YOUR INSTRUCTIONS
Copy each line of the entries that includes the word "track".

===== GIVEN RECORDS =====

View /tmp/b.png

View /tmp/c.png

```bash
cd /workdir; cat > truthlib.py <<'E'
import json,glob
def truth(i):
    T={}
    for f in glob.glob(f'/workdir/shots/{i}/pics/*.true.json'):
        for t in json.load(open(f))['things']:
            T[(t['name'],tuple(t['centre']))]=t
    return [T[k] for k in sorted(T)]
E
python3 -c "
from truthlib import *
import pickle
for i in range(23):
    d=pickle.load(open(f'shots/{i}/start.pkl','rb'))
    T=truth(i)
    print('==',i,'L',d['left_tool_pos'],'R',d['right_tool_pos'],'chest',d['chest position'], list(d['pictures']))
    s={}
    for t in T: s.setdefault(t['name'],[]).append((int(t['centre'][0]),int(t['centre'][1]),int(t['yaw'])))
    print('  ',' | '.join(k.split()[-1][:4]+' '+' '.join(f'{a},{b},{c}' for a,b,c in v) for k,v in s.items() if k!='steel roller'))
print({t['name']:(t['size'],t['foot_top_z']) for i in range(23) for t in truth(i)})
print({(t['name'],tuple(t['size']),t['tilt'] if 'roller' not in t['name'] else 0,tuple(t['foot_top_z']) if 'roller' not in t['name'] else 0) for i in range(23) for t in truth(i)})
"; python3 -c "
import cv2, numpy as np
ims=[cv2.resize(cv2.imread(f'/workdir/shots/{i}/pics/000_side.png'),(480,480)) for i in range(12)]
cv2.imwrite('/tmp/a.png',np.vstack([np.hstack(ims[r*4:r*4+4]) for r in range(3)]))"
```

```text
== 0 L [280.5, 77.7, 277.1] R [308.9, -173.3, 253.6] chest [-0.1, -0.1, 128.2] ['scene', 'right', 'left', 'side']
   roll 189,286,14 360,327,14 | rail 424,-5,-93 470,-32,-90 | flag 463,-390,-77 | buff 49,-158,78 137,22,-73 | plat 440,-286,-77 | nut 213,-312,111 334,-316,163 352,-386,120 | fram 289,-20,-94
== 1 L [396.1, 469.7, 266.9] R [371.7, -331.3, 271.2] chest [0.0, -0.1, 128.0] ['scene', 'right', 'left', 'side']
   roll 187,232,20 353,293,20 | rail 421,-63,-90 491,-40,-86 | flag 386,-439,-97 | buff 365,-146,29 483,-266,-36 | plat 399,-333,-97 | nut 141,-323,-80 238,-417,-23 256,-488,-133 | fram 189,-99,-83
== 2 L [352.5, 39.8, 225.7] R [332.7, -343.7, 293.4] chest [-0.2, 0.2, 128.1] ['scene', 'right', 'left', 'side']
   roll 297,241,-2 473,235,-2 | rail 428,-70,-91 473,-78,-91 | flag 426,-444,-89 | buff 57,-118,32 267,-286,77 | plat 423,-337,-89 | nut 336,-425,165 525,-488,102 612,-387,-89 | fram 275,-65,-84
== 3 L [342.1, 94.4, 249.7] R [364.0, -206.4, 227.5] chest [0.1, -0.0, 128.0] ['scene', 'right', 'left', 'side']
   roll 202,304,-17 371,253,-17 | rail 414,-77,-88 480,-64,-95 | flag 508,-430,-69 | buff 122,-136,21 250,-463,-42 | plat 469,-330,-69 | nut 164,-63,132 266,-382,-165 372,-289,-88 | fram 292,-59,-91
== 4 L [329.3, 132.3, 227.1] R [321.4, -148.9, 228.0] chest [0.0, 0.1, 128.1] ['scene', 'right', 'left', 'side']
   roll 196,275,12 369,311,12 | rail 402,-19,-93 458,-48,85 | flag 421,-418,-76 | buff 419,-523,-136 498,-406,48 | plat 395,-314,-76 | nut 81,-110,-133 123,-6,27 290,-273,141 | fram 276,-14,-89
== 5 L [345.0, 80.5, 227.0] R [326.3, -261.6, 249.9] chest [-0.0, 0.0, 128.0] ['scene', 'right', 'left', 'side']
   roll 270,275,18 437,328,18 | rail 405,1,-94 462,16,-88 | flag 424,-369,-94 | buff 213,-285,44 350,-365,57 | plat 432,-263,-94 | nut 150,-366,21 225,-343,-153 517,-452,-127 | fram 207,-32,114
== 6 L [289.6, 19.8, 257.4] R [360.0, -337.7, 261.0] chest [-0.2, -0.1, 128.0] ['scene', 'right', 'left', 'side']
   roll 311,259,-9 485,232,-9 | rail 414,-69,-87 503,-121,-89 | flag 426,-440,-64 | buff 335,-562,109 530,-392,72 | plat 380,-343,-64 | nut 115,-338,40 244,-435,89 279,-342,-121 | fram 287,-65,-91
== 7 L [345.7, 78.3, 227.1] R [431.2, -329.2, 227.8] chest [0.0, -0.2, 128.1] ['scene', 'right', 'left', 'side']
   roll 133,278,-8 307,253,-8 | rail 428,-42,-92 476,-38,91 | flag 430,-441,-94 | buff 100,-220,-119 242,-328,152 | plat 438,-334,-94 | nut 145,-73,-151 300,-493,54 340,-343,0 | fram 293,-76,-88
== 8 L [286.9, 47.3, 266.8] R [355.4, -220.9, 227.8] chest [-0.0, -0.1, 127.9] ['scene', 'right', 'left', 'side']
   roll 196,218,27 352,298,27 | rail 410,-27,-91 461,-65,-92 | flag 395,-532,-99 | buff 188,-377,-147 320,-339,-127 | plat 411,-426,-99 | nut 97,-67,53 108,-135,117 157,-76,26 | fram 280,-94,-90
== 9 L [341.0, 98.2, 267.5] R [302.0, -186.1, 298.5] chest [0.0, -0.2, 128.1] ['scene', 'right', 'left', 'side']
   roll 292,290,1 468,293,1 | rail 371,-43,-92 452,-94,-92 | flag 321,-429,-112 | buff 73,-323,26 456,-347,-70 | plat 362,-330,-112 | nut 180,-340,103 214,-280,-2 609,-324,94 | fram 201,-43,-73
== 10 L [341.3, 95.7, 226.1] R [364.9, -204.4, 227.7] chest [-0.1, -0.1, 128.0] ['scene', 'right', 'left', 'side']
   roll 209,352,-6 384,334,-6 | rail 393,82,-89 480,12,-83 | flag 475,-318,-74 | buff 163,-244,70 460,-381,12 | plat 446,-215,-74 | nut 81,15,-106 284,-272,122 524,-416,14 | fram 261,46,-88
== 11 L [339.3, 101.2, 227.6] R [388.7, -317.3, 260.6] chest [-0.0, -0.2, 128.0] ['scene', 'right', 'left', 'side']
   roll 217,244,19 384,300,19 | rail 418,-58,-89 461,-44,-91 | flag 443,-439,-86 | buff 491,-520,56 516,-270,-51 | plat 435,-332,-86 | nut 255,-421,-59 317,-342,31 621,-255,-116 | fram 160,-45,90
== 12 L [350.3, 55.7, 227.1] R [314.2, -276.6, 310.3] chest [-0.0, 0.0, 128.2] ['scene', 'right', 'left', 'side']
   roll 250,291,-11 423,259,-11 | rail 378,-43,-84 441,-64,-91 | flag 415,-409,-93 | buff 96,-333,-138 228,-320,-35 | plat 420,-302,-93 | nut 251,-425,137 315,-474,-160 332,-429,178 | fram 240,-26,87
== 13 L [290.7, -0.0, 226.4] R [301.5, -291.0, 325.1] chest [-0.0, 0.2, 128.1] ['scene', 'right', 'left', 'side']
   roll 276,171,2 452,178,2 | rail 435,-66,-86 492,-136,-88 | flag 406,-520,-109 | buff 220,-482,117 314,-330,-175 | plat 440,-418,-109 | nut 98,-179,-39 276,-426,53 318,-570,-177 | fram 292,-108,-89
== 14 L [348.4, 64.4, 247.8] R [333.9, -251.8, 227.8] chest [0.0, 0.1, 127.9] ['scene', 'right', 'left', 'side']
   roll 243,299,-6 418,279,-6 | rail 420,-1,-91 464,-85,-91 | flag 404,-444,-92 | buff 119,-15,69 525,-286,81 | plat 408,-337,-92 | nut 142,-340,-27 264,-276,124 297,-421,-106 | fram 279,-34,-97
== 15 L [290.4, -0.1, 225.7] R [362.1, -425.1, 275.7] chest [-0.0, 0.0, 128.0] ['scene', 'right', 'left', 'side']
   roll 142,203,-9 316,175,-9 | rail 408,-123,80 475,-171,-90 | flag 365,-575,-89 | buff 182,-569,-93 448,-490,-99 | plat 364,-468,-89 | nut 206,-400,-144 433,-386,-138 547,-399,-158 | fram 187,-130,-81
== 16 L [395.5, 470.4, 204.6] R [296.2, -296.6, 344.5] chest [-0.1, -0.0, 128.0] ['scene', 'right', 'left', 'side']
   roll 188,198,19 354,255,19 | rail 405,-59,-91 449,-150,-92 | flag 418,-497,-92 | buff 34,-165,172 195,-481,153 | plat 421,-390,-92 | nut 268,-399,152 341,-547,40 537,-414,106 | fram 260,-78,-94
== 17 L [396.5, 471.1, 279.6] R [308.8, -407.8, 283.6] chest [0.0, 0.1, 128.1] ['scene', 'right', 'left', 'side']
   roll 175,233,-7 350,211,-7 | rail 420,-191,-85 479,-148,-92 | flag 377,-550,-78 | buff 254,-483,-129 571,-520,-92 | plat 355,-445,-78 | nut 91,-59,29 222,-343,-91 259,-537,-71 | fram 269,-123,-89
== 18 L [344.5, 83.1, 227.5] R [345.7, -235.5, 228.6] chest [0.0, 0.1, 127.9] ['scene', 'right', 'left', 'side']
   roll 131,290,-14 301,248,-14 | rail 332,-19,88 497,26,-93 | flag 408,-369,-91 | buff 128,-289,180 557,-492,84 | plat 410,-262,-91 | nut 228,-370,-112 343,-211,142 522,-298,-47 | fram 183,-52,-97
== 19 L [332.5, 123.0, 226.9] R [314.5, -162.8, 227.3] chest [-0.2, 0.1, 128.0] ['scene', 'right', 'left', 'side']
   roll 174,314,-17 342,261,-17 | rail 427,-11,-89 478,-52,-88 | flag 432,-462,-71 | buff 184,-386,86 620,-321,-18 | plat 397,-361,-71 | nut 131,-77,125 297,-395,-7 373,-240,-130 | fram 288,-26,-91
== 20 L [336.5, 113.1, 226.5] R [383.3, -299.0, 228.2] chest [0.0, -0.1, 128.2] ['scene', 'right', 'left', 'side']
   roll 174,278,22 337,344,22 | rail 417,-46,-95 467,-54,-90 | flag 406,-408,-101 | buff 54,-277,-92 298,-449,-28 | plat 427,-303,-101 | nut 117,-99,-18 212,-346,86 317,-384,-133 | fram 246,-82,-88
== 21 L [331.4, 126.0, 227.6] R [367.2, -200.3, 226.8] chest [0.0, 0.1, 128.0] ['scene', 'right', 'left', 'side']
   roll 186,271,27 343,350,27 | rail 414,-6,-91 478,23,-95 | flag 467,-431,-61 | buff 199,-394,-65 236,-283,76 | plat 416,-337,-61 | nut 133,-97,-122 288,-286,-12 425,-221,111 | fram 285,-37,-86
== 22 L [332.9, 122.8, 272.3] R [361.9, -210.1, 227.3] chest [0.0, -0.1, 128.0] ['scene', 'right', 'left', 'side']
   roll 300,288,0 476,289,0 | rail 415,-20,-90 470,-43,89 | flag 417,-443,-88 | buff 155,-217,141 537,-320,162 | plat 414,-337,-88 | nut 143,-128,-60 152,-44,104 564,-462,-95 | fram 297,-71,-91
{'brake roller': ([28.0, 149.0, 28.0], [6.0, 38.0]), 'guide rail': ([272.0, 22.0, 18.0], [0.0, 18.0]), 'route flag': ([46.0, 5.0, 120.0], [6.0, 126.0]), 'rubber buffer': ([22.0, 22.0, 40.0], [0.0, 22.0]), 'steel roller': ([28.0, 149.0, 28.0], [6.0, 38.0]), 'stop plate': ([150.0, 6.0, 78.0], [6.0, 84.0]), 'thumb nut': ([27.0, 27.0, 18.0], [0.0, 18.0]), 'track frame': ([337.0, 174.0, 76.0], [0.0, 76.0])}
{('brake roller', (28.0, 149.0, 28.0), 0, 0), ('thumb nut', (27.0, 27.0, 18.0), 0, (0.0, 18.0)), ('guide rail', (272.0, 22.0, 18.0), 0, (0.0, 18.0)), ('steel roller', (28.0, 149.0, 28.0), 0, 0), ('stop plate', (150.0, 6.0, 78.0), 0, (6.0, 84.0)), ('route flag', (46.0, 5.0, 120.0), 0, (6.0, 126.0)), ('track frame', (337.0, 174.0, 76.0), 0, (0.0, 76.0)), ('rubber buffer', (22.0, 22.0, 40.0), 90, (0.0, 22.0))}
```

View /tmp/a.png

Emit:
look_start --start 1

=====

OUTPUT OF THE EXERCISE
{'brake roller': ([28.0, 149.0, 28.0], [6.0, 38.0]), 'guide rail': ([272.0, 22.0, 18.0], [0.0, 18.0]), 'route flag': ([46.0, 5.0, 120.0], [6.0, 126.0]), 'rubber buffer': ([22.0, 22.0, 40.0], [0.0, 22.0]), 'steel roller': ([28.0, 149.0, 28.0], [6.0, 38.0]), 'stop plate': ([150.0, 6.0, 78.0], [6.0, 84.0]), 'thumb nut': ([27.0, 27.0, 18.0], [0.0, 18.0]), 'track frame': ([337.0, 174.0, 76.0], [0.0, 76.0])}
{('brake roller', (28.0, 149.0, 28.0), 0, 0), ('thumb nut', (27.0, 27.0, 18.0), 0, (0.0, 18.0)), ('guide rail', (272.0, 22.0, 18.0), 0, (0.0, 18.0)), ('steel roller', (28.0, 149.0, 28.0), 0, 0), ('stop plate', (150.0, 6.0, 78.0), 0, (6.0, 84.0)), ('route flag', (46.0, 5.0, 120.0), 0, (6.0, 126.0)), ('track frame', (337.0, 174.0, 76.0), 0, (0.0, 76.0)), ('rubber buffer', (22.0, 22.0, 40.0), 90, (0.0, 22.0))}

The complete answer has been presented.